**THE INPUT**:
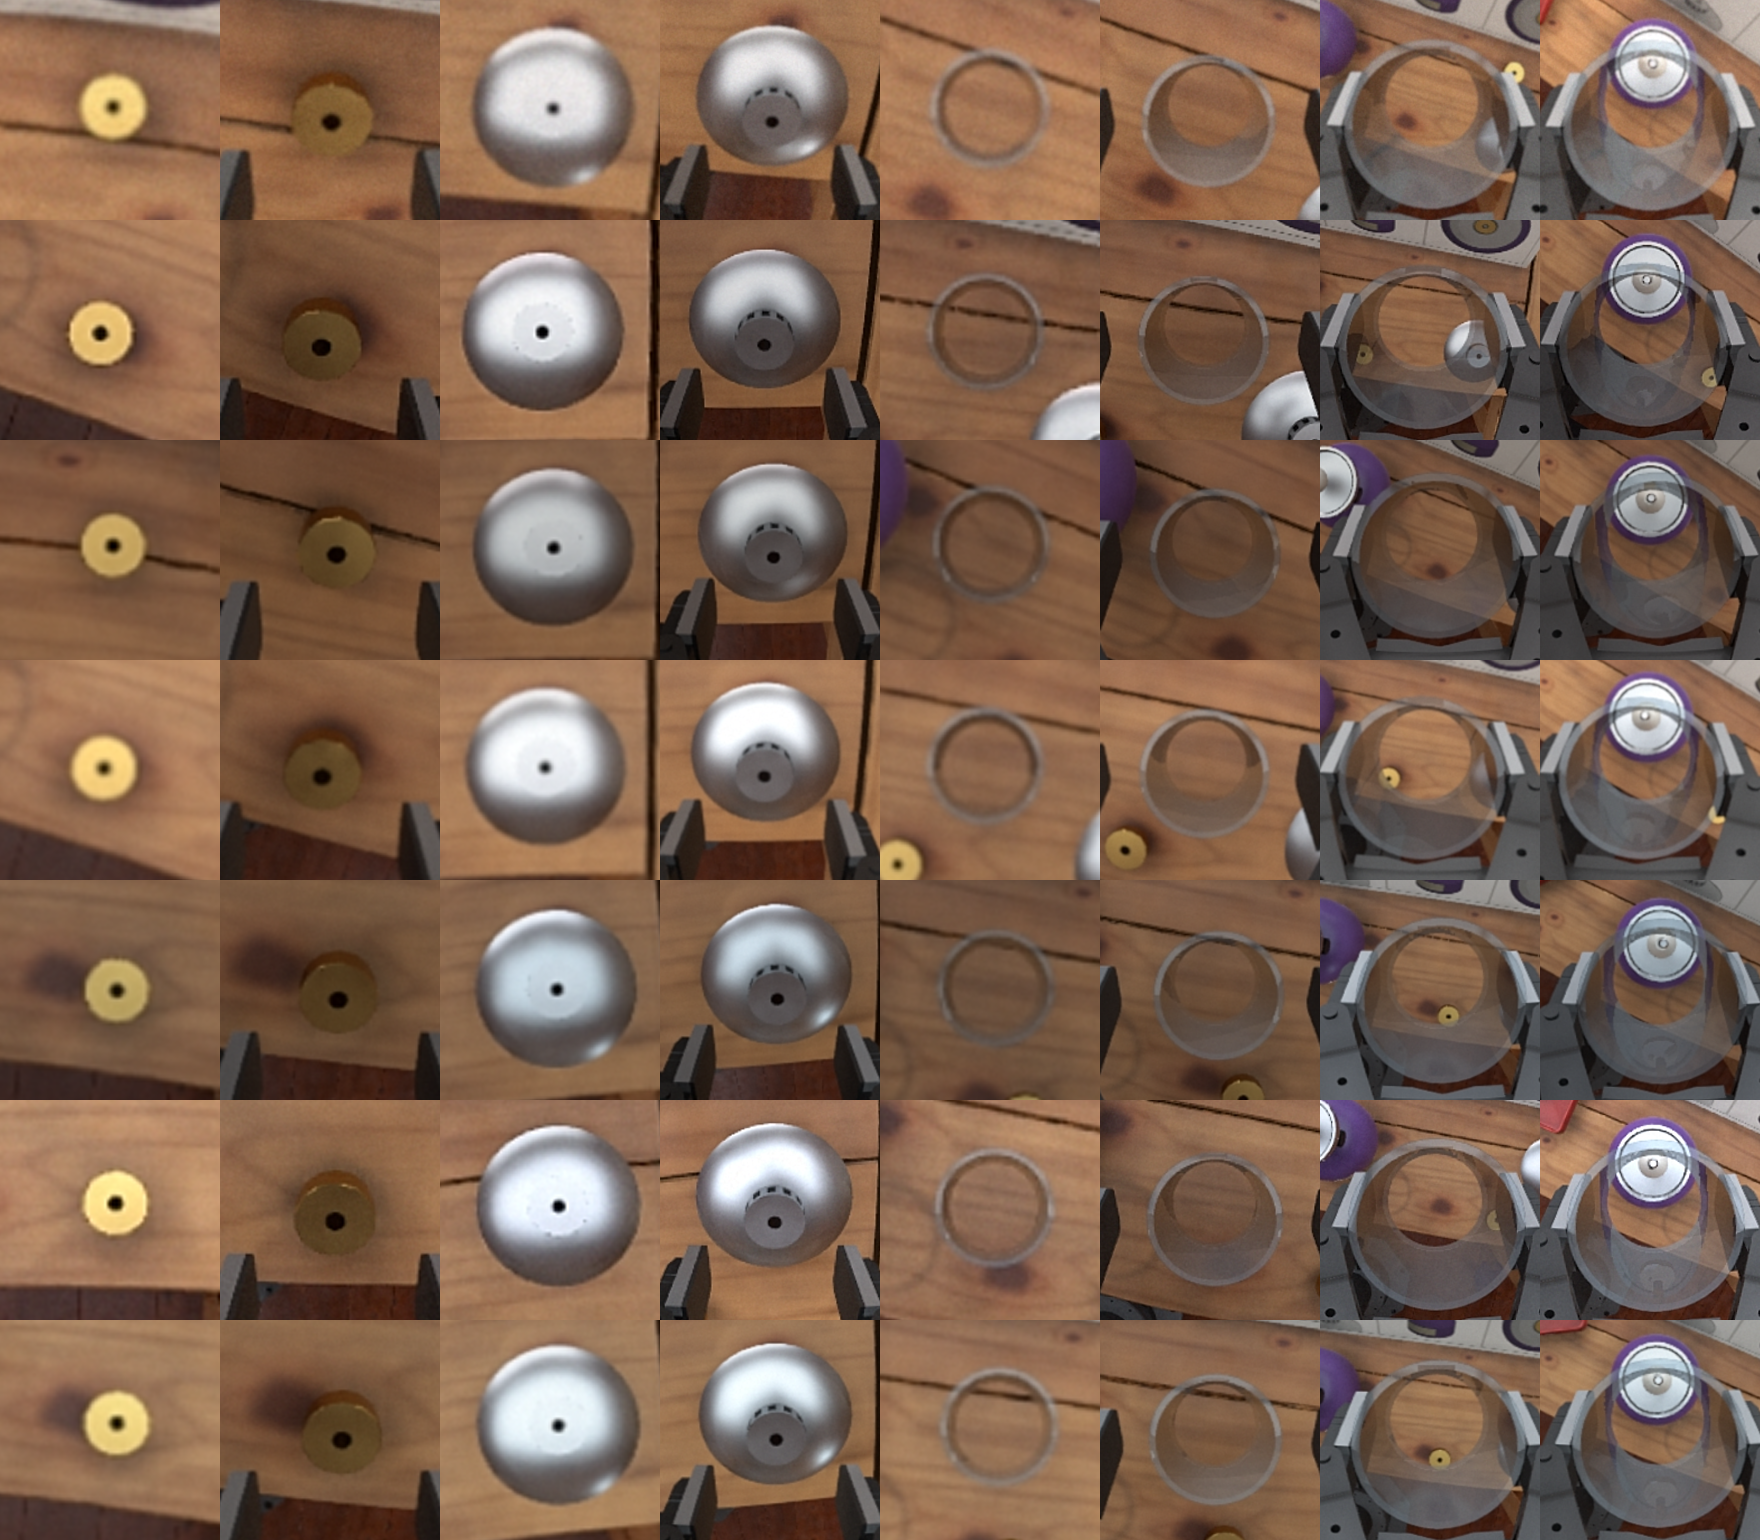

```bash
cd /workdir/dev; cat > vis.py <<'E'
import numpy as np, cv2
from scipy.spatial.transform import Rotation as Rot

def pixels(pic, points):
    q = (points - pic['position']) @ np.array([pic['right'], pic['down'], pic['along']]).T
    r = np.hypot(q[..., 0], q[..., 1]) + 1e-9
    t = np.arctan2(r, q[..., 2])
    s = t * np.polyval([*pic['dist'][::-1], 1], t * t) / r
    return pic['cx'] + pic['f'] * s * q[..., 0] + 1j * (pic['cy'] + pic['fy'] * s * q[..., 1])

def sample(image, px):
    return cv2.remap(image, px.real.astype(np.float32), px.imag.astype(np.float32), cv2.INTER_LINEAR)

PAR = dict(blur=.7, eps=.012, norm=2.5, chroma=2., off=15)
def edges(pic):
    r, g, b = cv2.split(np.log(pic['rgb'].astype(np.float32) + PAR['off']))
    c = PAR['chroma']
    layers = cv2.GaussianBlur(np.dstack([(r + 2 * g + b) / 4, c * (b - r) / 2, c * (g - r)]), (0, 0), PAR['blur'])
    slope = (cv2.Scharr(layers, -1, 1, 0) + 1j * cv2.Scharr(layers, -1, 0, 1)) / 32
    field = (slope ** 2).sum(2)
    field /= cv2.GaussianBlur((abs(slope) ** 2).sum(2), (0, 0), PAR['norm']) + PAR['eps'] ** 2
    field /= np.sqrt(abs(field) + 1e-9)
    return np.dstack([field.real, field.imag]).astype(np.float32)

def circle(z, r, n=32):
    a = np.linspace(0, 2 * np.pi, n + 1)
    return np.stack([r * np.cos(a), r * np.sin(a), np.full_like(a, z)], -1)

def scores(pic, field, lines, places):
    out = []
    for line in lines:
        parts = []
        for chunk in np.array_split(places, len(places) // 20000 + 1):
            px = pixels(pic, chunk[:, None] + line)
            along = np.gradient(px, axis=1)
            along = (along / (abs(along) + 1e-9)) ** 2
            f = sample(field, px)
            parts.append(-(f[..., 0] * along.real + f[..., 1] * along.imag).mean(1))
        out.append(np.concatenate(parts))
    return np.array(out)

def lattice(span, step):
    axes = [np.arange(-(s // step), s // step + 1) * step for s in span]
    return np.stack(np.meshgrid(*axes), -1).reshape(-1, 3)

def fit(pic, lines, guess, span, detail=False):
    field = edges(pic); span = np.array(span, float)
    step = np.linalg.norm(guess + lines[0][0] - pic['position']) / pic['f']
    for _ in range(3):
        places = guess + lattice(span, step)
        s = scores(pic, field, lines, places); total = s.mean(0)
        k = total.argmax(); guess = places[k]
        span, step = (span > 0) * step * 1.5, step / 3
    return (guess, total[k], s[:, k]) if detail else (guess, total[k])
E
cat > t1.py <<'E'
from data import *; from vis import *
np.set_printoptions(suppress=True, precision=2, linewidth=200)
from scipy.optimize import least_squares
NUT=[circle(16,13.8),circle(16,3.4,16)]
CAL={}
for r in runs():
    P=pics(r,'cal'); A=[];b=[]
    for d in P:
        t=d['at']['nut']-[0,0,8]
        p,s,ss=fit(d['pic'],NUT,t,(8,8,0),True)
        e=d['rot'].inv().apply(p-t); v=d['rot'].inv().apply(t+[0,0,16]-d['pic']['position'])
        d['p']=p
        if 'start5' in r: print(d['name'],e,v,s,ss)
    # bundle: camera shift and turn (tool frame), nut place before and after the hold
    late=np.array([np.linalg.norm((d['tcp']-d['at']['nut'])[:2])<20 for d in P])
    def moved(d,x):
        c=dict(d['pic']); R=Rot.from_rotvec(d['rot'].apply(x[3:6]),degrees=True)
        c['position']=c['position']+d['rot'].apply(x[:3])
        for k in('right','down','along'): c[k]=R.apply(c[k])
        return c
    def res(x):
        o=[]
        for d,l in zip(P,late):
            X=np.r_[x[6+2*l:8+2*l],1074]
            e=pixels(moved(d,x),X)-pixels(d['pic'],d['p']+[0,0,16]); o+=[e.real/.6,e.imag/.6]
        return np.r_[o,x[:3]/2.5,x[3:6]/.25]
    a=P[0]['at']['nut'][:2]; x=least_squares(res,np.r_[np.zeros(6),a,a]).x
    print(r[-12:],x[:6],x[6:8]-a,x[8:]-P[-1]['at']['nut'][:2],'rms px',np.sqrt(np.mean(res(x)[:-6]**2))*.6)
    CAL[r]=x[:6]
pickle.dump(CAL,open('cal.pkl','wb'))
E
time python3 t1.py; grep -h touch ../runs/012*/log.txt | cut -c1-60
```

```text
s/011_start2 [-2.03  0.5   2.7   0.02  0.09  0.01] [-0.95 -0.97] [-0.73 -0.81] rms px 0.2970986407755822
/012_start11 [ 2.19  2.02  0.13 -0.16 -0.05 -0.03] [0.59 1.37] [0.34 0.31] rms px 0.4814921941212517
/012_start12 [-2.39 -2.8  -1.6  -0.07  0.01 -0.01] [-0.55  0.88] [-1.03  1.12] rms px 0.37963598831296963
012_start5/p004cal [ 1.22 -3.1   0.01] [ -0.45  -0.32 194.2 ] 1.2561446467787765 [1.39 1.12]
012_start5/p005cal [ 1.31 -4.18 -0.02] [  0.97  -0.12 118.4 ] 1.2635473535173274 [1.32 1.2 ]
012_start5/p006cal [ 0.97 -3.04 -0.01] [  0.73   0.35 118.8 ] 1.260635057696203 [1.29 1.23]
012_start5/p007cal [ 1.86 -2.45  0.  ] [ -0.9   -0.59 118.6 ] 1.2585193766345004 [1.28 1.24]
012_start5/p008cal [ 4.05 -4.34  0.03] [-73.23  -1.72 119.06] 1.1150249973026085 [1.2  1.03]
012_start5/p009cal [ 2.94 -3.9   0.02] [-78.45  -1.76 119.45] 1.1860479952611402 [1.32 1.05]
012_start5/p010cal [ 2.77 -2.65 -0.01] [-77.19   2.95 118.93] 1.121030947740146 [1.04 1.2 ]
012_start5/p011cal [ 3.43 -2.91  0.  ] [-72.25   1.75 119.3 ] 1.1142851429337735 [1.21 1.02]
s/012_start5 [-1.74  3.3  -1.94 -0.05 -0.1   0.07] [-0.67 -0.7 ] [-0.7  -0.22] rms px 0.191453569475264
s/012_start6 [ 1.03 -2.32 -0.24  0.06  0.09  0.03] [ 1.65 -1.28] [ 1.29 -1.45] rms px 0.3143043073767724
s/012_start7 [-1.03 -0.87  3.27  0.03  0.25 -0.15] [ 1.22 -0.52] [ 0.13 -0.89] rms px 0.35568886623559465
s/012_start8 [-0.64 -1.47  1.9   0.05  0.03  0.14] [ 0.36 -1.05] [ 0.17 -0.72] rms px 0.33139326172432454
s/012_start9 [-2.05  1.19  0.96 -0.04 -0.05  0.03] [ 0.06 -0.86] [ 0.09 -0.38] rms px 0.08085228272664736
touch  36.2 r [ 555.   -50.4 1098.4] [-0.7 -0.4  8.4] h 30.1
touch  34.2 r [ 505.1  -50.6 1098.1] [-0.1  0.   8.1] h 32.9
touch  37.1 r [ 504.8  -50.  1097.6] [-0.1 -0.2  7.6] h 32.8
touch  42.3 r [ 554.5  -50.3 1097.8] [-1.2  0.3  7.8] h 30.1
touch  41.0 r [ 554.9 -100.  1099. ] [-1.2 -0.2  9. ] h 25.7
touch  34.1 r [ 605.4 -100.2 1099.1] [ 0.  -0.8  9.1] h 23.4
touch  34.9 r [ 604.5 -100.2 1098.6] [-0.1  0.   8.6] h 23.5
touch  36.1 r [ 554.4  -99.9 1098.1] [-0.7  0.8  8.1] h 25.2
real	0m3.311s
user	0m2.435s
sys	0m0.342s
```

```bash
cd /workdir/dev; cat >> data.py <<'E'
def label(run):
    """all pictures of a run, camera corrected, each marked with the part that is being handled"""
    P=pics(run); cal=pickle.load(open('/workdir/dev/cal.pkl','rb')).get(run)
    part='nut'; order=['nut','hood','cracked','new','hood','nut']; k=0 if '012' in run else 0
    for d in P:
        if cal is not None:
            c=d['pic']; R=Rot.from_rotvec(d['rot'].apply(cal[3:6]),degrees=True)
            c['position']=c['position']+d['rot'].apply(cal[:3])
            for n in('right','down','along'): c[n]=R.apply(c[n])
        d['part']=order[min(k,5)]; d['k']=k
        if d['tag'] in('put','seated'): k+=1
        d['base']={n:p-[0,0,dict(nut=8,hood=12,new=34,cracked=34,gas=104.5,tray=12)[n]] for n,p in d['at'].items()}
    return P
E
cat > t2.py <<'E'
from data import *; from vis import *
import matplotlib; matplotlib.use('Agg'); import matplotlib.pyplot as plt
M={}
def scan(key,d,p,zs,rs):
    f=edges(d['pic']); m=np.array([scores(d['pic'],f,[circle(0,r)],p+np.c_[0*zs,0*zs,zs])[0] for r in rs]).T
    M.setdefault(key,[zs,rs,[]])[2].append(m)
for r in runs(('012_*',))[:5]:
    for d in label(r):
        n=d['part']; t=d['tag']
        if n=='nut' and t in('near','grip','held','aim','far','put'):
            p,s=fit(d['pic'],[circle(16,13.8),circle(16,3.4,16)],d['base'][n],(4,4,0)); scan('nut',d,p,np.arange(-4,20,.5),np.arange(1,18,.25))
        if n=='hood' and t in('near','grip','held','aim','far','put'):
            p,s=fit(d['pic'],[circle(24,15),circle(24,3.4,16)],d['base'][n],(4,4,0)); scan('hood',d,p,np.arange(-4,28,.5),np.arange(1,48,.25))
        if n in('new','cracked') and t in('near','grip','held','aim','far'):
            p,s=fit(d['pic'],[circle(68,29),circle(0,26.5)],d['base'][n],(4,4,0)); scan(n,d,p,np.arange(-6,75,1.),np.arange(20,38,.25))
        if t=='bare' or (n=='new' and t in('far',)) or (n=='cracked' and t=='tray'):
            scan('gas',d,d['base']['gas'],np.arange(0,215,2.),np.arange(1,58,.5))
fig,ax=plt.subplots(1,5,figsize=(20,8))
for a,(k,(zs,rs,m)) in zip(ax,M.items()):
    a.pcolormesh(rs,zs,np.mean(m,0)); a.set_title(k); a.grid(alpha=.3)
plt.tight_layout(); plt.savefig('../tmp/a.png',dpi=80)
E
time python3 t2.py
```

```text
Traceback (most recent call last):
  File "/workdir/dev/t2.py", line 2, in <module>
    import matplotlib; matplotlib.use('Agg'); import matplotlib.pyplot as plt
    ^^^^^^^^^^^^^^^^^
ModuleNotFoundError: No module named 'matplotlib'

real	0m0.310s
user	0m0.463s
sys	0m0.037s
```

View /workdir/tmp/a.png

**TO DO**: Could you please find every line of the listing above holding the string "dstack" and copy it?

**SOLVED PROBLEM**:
    layers = cv2.GaussianBlur(np.dstack([(r + 2 * g + b) / 4, c * (b - r) / 2, c * (g - r)]), (0, 0), PAR['blur'])
    return np.dstack([field.real, field.imag]).astype(np.float32)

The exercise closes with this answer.